You don’t create a modern digital news company and product without technology partners. And we’ve had the best. The Los Angeles Times’ technology powers our site, and the Times product and technology leaders have been great collaborators as we made our way through hundreds of decisions. Design company Charming Robot and operational consultant Osder Consulting provided invaluable work. Now, BlueLena, Pico and Parse.ly all contribute tech that makes your experience better.

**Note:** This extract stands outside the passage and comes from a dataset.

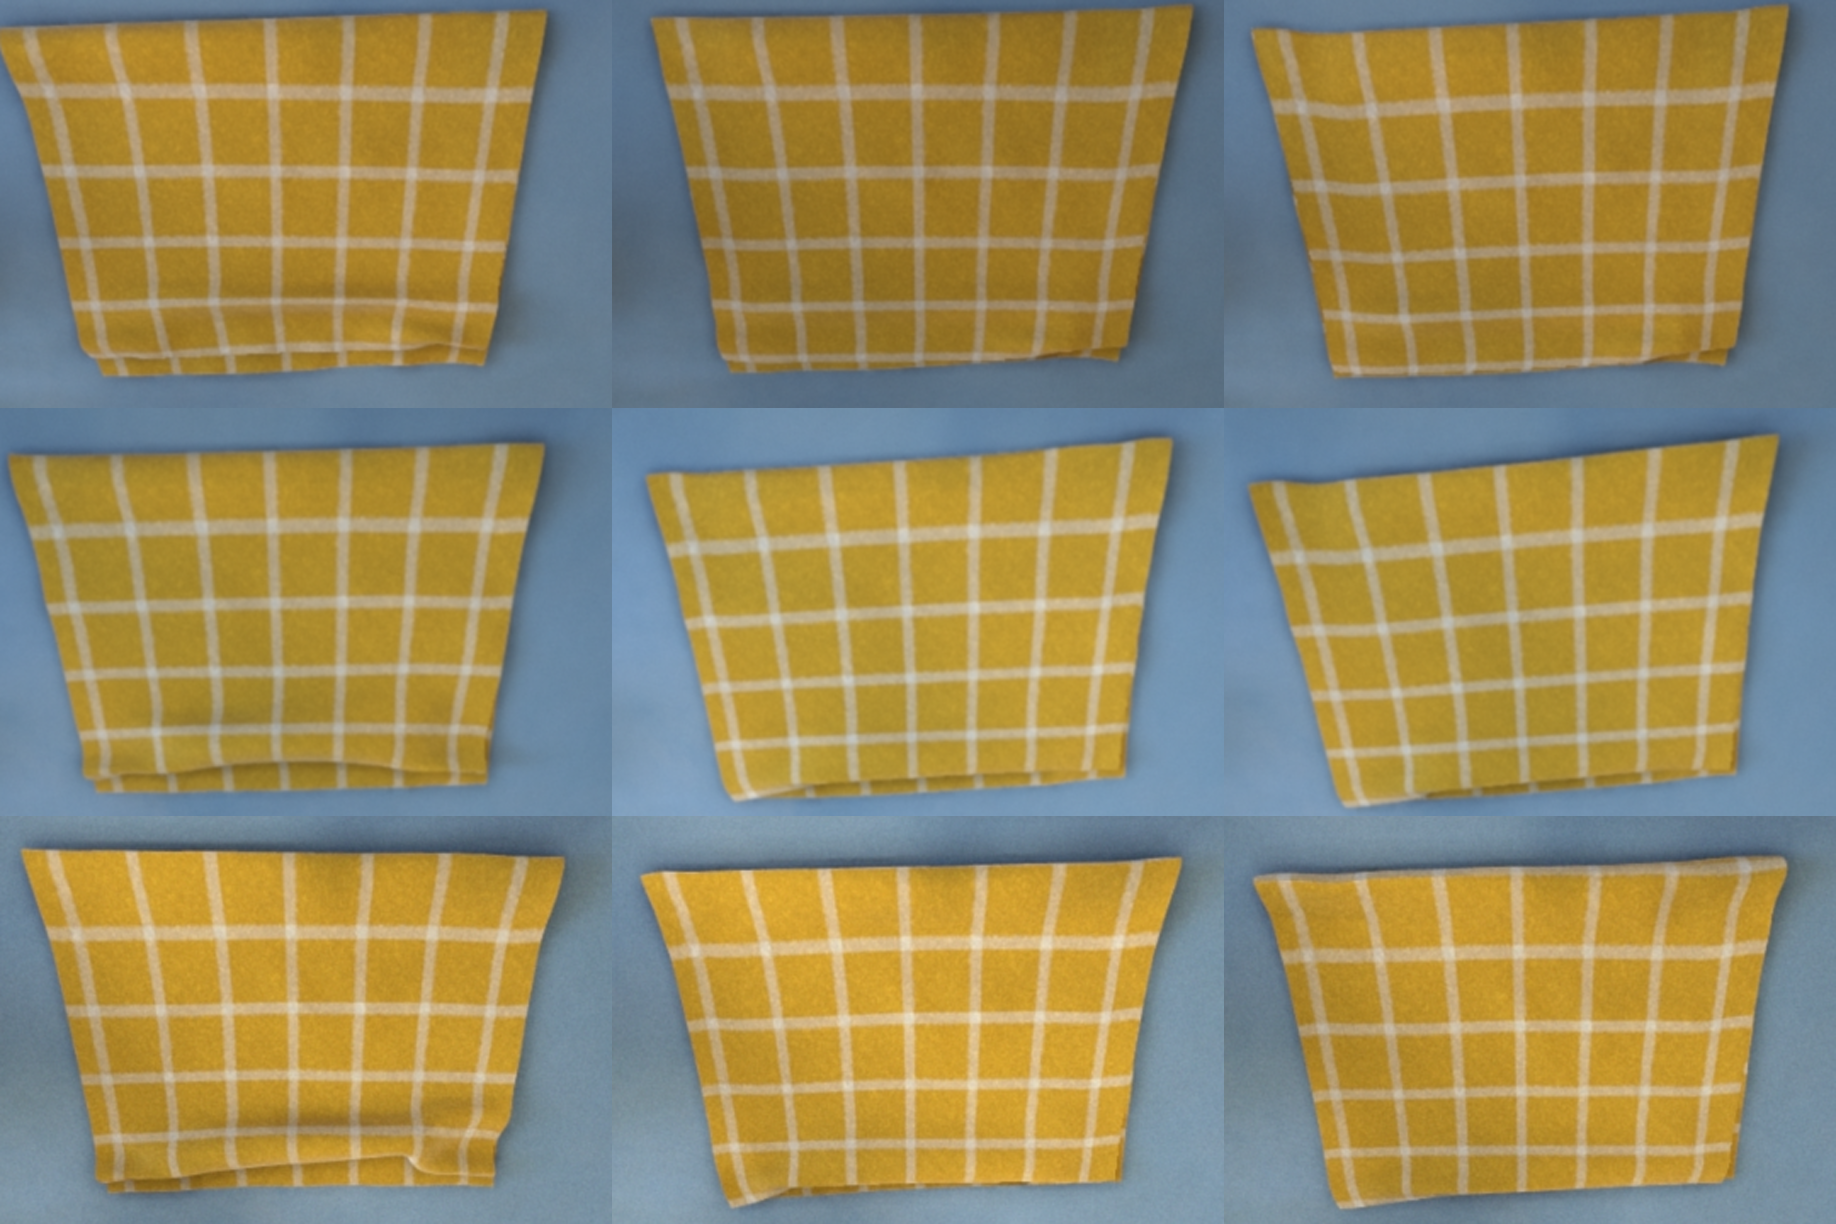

Then there are the content partners. We have all conceived Lookout to be relentlessly local — but not parochial. We know our readers want the most locally relevant news, and we have painstakingly embedded those connections right into Lookout. All our 10 highly regarded content partners can be found here, and we can give a special call-out to those based in California, including the LA Times, CalMatters, Kaiser Health News and Civil Eats. You see their work immediately as we launch; each and all provided rich context for our first local report. Further, InsideClimate News connects with us on the local-is-global, global-is-local critical topic of climate change and fellow higher-ed-focused start-up Open Campus Media shares our commitment to providing deep coverage of UCSC and Cabrillo.
Access Democracy
Lastly, our partners at the First Amendment Coalition are fundamental to this venture. We can talk a good game about bringing accountable sunlight to the public’s business and government decision-making, but it can be the legal expertise of FAC, a highly valued California free press and public’s-right-to-know institution, that’s needed to help pry records and information loose. You’ll hear more about our joint Lookout/FAC Access Democracy initiative in the months to come.
Finally, a huge thanks to funders. These are the people who didn’t say it couldn’t be done. They said, “How can we help you do it.” The world needs more of them. Our enduring gratitude to the Knight Foundation, Google News Innovation Challenge, The Lenfest Institute for Journalism, the Silicon Valley Community Foundation, Carol and Doug Melamed, Linda Peterson, and the local generosity of Meadow Fund and Rowland and Pat Rebele.
Thanks for checking out the new Lookout Santa Cruz, and please let us know additional questions and comments you have, sending them to news@lookoutsantacruz.com. (We have answered a bunch in our Q & A.)
While it may be a grand model to some of us, for most, quite rightly, it’s a new news offering. And that’s the way it should be. It is our effort, simply, to be able to tell the stories of this place in this time, and that’s the highest privilege for which any journalist can ask.